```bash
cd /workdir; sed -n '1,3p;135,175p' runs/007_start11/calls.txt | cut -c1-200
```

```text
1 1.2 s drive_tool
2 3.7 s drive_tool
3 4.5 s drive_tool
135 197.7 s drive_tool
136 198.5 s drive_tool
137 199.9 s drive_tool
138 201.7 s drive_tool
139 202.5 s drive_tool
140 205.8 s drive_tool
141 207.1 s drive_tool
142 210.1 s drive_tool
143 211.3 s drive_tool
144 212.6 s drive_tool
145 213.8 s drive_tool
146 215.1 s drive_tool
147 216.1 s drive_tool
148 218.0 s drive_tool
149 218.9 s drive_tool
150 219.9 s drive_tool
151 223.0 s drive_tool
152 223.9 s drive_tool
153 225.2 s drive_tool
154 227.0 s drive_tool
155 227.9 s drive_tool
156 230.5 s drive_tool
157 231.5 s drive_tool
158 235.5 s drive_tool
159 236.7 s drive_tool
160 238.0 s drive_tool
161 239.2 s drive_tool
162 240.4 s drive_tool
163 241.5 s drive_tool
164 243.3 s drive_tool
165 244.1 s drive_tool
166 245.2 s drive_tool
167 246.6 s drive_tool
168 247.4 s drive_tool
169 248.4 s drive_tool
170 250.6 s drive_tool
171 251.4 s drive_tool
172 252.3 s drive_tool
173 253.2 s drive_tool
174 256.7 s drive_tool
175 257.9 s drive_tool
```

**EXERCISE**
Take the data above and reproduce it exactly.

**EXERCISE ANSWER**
```bash
cd /workdir; sed -n '1,3p;135,175p' runs/007_start11/calls.txt | cut -c1-200
```

```text
1 1.2 s drive_tool
2 3.7 s drive_tool
3 4.5 s drive_tool
135 197.7 s drive_tool
136 198.5 s drive_tool
137 199.9 s drive_tool
138 201.7 s drive_tool
139 202.5 s drive_tool
140 205.8 s drive_tool
141 207.1 s drive_tool
142 210.1 s drive_tool
143 211.3 s drive_tool
144 212.6 s drive_tool
145 213.8 s drive_tool
146 215.1 s drive_tool
147 216.1 s drive_tool
148 218.0 s drive_tool
149 218.9 s drive_tool
150 219.9 s drive_tool
151 223.0 s drive_tool
152 223.9 s drive_tool
153 225.2 s drive_tool
154 227.0 s drive_tool
155 227.9 s drive_tool
156 230.5 s drive_tool
157 231.5 s drive_tool
158 235.5 s drive_tool
159 236.7 s drive_tool
160 238.0 s drive_tool
161 239.2 s drive_tool
162 240.4 s drive_tool
163 241.5 s drive_tool
164 243.3 s drive_tool
165 244.1 s drive_tool
166 245.2 s drive_tool
167 246.6 s drive_tool
168 247.4 s drive_tool
169 248.4 s drive_tool
170 250.6 s drive_tool
171 251.4 s drive_tool
172 252.3 s drive_tool
173 253.2 s drive_tool
174 256.7 s drive_tool
175 257.9 s drive_tool
```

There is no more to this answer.